Mr. Barkley, who recently submitted his resignation as Senate Majority Leader after the President vetoed the tax bill, prefaced a glowing testimonial to Mr. Roosevelt by emphasizing that he had not discussed a fourth term with him and did not know whether he would accept renomination. He added, however, that he thought the President would do so.
He said in an article in the current issue of Collier’s Magazine:
Nothing that I shall say in this discussion… is to be construed as indicating that he will seek a fourth term or permit a fourth term to seek him. I do not know what his intentions are and I may never know until events reveal them.
Any man, honored already beyond any other American, might well prefer the quiet and refreshing shades of individual peace amid his books and memories. Or he might infinitely prefer to spend his remaining years making an accurate chronicle of the events in which he has played so great a part.

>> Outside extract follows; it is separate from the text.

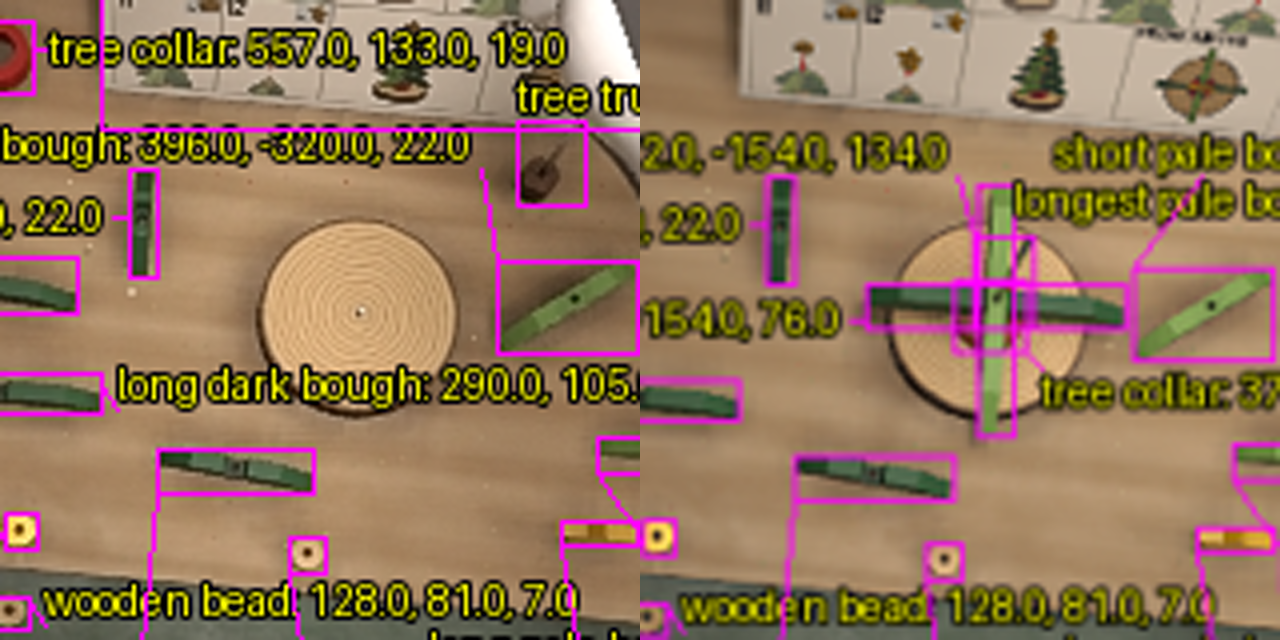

Can he do it? Can he voluntarily renounce any obligation or opportunity to complete the job? I do not think so.
Defends Roosevelt
He unfolded a staunch defense of some of the charges brought by the President’s critics.
There can be no such thing as dictatorship which some honest people fear and others pretend to fear, so long as the American people have the right of free choice. There is no pretense anywhere that they do not have a free choice. No sort of coercion of the individual voter is possible or would be attempted or countenanced.
That the President has violated propriety by breaking the no third term precedent: In accepting a third term, he said, Mr. Roosevelt “fulfilled the very conditions which George Washington Gave in his farewell address as the reason for his own retirement, to wit, that the conditions existing in the country no longer required him to serve as President…” He said he believed Mr. Roosevelt would have liked to retire after his second term but could not, because “the conflagration against which he had warned the people was upon us.
The President’s use of wartime powers:
There was no way to avoid this enormous and unprecedented delegation of power.
There are some who say that the President is stubborn now and then, and sometimes unforgiving. He may give way to the impulse to look at the political implications involved in a given course of action. He may even listen too much to the advise of those who always agree with him… So did Theodore Roosevelt; so did Andrew Jackson; so did Grant; so did Hoover.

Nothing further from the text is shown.